Вспоминаются мне некоторые яркие эпизоды лета 1947 г. После длительной работы без отпуска Алексей Николаевич получил возможность поехать со всей семьей в Крым на отдых, на государственную дачу в Мухалатку, в десяти– пятнадцати километрах от Ялты. В это время в Крыму отдыхал И.В. Сталин. В один из августовских дней к Алексею Николаевичу приехал небольшой полноватый человек в военной форме – генерал Власик, начальник личной охраны Сталина, и сказал, что Иосиф Виссарионович приглашает Алексея Николаевича с семьей к себе в Ливадийский дворец.
Папа, конечно, принял приглашение, и мы поехали все вместе – с нами были родственники, два мальчика лет по 10–11, а мне было тогда 18. В Ливадию приехали уже вечером, часов в 6–7. Нас поместили в две большие смежные комнаты, идеально убранные, но пустоватые, с кроватями, на которых были красивые, легкие покрывала.
Через некоторое время маму и папу пригласили поужинать к И.В. Сталину, а мы остались в комнате, из которой открывался прекрасный вид на море. Про нас, видимо, забыли, и мы втроем коротали несколько часов. Наступил вечер, а потом и ранний рассвет, я увидела на рейде, на фоне восходящего солнца, военную эскадру, к которой шел катер. Тут-то я поняла, что мы остались во дворце без родителей.
Полюбовавшись картиной уходящей эскадры, я стала думать, как нам быть. Тихо отворила дверь в коридор – полная тишина и пустота. Проснувшиеся мальчики присоединились ко мне. Неуверенно шагая по коридору, мы дошли до первого выхода в парк и столкнулись с удивленным часовым, который не мог понять, откуда здесь появились мальчишки под предводительством девушки с косичками. Мы были вынуждены вернуться и, путешествуя по дворцу, наконец набрели на комнату охраны. Пришлось некоторое время объяснять, кто мы и как здесь оказались. Все кончилось благополучно, нас посадили в машину и отправили в Мухалатку на дачу.
Через день или два вернулись мама и папа, расспросили о наших приключениях и подробно рассказали нам, как интересно они провели время: вспоминали Сибирь, Сталин рассказывал о своем побеге из Туруханской ссылки с неизвестным возчиком, а папа и мама вспоминали о своей жизни в 1926–1930 гг. в Сибири – Новосибирске и Киренске; о том, как мама в начале 30-х годов, когда папа учился в ленинградском Текстильном институте, работала в Кронштадте на плавающих корабельных мастерских. Сталин с интересом слушал, а потом сказал: «Значит, вы, Клавдия Андреевна, морячка?»
Ужин затянулся, а в 4 или 5 часов утра адмирал Ф.С. Октябрьский, командующий Черноморским флотом, доложил, что флагман эскадры крейсер «Молотов» прибыл в Ливадию и готов принять на борт пассажиров, чтобы отплыть в район Сочи.

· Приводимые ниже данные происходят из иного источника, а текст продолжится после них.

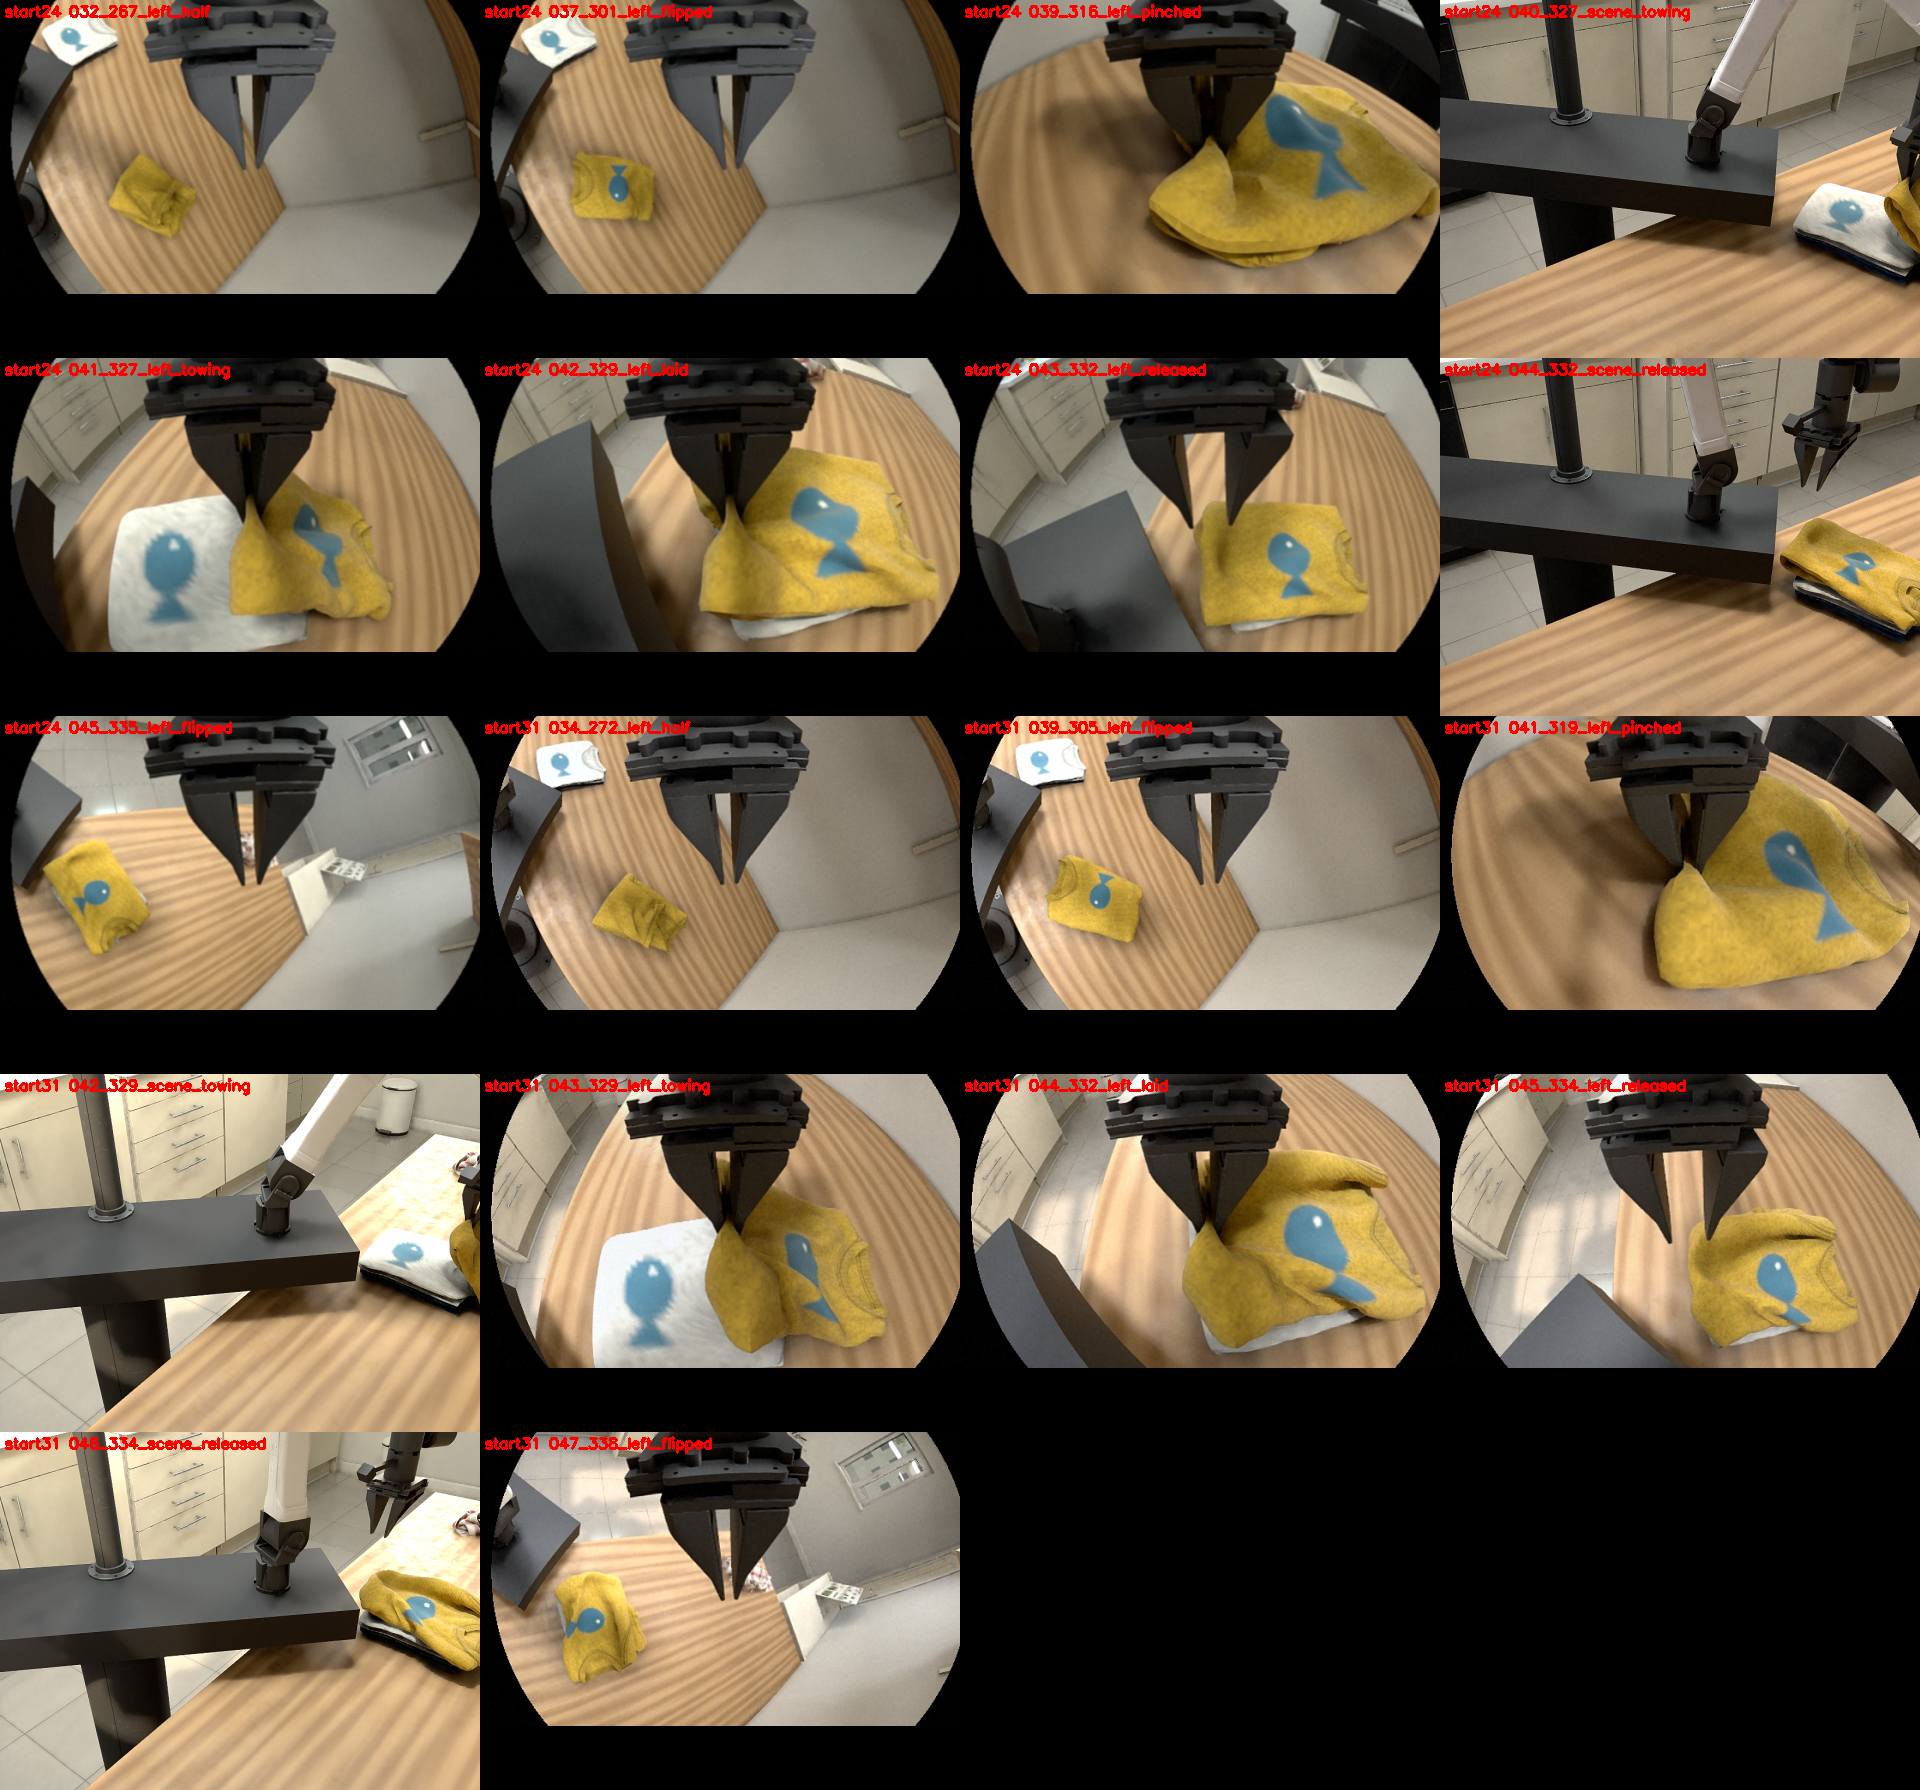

Тогда Сталин обратился к маме: «Ну что, морячка, может быть, пойдете с нами в эскадре?»
Мама напомнила, что моряки считают недопустимым присутствие женщины на корабле, особенно на военном. «Товарищ Октябрьский, – обратился к адмиралу Сталин, – может быть, команда сделает исключение, ведь Клавдия Андреевна – морячка!» Шутка была хорошо воспринята, и мама по трапу направилась на катер, а потом перешла на крейсер «Молотов» и всю дорогу провела в кают-компании.
Во время плавания Сталин и адмирал Октябрьский беседовали с командирами, командой крейсера. Папа рассказывал, что тогда ему было поручено улучшить экипировку моряков – форму, обувь, а также позаботиться о снабжении флота продовольствием.
Вскоре в газетах появились фотографии: Сталин, адмирал Октябрьский и Косыгин с моряками военно-морского флота. По этому поводу мама, натура очень эмоциональная и умевшая чувствовать обстановку, сказала при мне отцу: «Знаешь, Алеша, они тебе этого приближения не простят». И как в воду смотрела! В последующие годы Алексею Николаевичу не раз приходилось встречаться с недоброжелательным отношением к себе некоторых членов Политбюро.
Теперь несколько слов об Алексее Николаевиче как специалисте и человеке. Наверно, мне трудно быть беспристрастной, но я по складу характера не склонна к восторгам и преувеличениям. Близкие всегда были требовательны ко мне, в нашем доме принято открыто высказывать свои суждения, родители никогда и ни при каких обстоятельствах не считались «идолами», мы были равны друг перед другом, относились друг к другу с уважением, не похожим на меркантильное почитание, принятое в некоторых семьях.